If you are saying this statement is downright rude - reality check time.

I went out of my way to reference packet flooding and virus/trojans as evil
packet forms - where it's is highly unrealistic to require that the ISP provide
filtering/scanning of packets and encapsulated mail and other documents streams.

The ISP head end egress filter proposal solves NONE these critical and basic issues
which are the root cause of the symptoms you are addressing.

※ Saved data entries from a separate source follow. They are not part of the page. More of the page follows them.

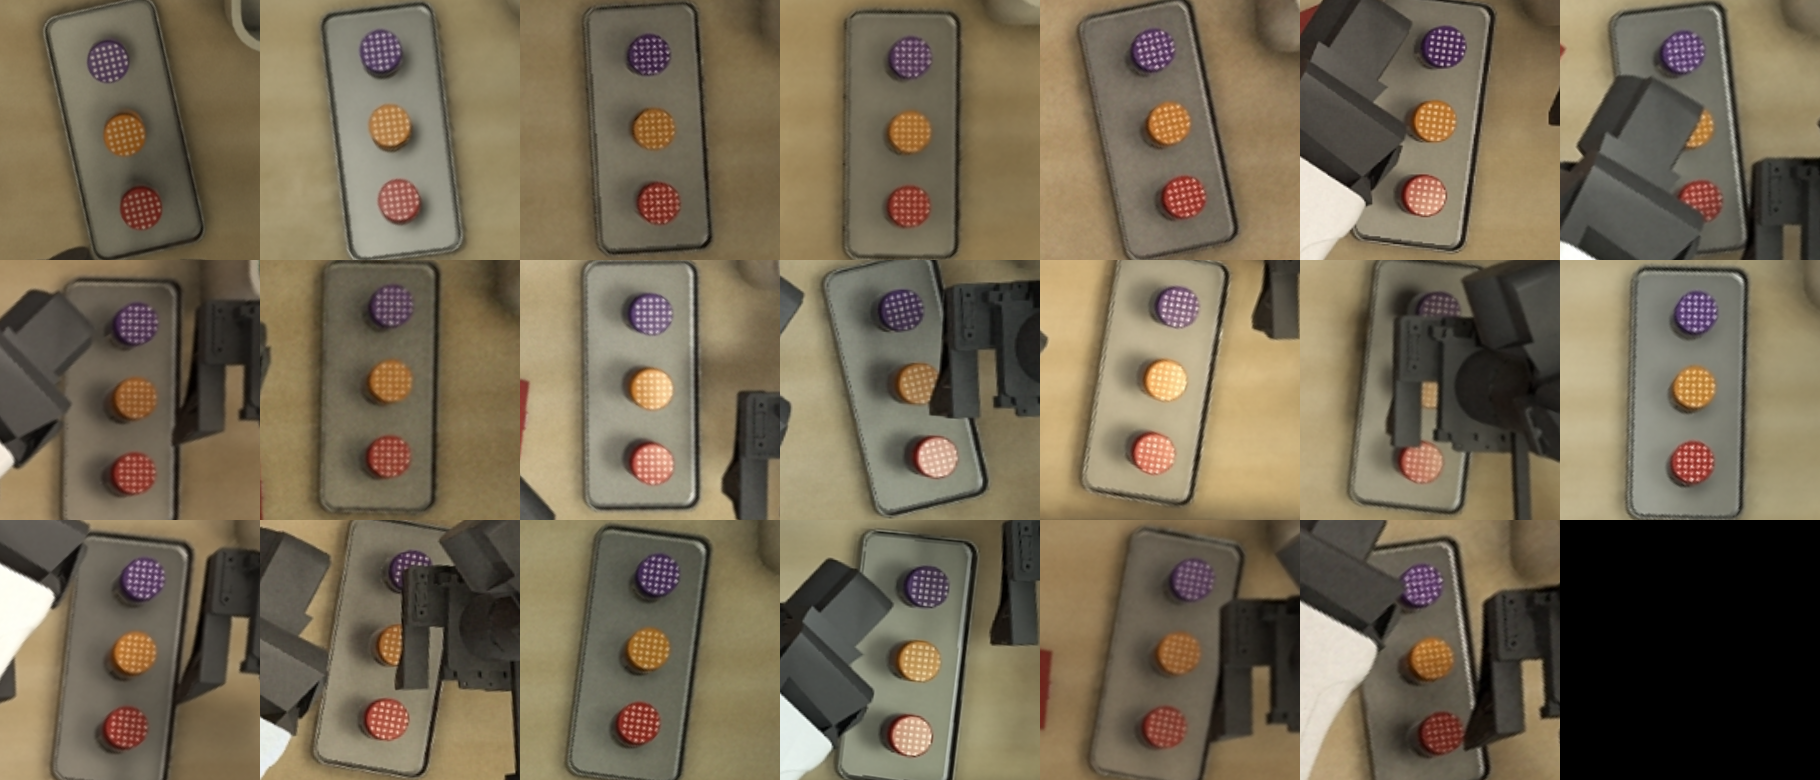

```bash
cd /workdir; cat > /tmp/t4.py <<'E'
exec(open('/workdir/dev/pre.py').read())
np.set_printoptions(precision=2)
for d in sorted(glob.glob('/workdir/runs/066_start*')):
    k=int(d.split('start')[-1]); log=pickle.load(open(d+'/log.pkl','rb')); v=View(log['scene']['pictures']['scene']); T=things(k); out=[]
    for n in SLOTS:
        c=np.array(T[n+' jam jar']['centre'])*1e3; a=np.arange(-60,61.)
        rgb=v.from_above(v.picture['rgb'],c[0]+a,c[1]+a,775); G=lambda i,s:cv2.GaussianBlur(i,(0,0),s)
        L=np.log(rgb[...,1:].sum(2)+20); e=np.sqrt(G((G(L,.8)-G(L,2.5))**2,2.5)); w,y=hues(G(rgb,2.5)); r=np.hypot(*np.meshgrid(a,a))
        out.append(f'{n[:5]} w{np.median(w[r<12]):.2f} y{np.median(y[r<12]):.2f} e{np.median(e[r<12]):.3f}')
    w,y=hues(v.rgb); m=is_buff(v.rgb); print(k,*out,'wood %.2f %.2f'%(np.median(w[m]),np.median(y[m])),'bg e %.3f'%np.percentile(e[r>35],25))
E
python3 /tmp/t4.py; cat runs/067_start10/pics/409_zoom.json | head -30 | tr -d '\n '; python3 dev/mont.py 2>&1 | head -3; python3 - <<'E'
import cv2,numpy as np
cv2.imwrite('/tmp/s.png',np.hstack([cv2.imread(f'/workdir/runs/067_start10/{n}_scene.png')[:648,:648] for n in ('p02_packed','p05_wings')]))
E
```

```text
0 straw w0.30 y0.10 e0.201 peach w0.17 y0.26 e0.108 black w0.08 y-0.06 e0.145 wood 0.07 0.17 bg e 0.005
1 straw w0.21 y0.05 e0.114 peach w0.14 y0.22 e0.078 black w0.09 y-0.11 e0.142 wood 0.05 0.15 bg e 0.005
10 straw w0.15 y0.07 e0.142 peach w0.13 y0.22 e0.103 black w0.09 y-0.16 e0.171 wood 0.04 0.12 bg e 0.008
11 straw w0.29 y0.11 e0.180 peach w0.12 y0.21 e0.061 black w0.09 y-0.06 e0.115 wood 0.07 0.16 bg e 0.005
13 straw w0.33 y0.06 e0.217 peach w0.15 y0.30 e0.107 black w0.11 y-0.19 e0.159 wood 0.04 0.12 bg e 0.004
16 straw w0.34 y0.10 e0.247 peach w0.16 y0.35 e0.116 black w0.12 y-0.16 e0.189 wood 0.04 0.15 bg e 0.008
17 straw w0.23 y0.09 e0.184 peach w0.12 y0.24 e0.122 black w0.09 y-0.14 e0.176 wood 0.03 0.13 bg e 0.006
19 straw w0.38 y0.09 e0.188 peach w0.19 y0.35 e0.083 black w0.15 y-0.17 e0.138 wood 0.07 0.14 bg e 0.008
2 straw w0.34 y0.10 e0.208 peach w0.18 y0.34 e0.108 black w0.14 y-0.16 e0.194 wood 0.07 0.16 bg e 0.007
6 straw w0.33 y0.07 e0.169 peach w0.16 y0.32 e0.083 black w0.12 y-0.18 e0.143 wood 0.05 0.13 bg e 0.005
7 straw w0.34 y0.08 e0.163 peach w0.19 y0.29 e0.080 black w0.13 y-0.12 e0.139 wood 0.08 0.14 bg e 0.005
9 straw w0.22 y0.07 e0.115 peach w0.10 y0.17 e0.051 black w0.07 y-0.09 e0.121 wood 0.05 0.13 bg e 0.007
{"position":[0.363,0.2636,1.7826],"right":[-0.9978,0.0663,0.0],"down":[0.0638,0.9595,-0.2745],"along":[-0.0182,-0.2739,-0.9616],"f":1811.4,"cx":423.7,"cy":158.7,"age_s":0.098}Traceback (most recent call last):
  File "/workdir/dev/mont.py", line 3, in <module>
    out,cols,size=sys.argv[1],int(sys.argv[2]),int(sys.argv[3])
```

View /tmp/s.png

	DDoS is the perfect crime, and I can't get people to do anything about

The perfect crime is trojans/viruses.

DDoS is the symptom, the problem IS trojan/viruses - to really fix the problem
pay attention to the root cause of these attacks. Go after software vendors that
refuse to use defensive API's in their products which repeatedly propagate these
agents. Leave the ISP's alone - they did not create the problem, they should not
bear the cost of containing it. Send the bill to Microsoft if you can. Any other
solution is a half-witted attempt to control the problem.

The goal of these agents is to aquire enough unsecure machines to do their bidding.
Code Red clearly made that point - and nothing outlined in the filtering proposal
even attempt to stop the spread of that agent, or the impact agents of that class
can have.

	> I stated that this is a slippery slope, and once you start down this
	path,
	> it is difficult to stop and is almost certainly going to hit solid
	technical
	> barriers.

	Yeah... But people need to think about it, at the very least.  From the
	massive volumes of traffic this thread created, it would appear that I
	at least made this /list/ think about it.

But please at least frame the discussion starting with the problem agent,
and not the symptoms. Fixing symptoms is an endless game, change the rules,
and they change the play of the attack. Just work on ending the game itself.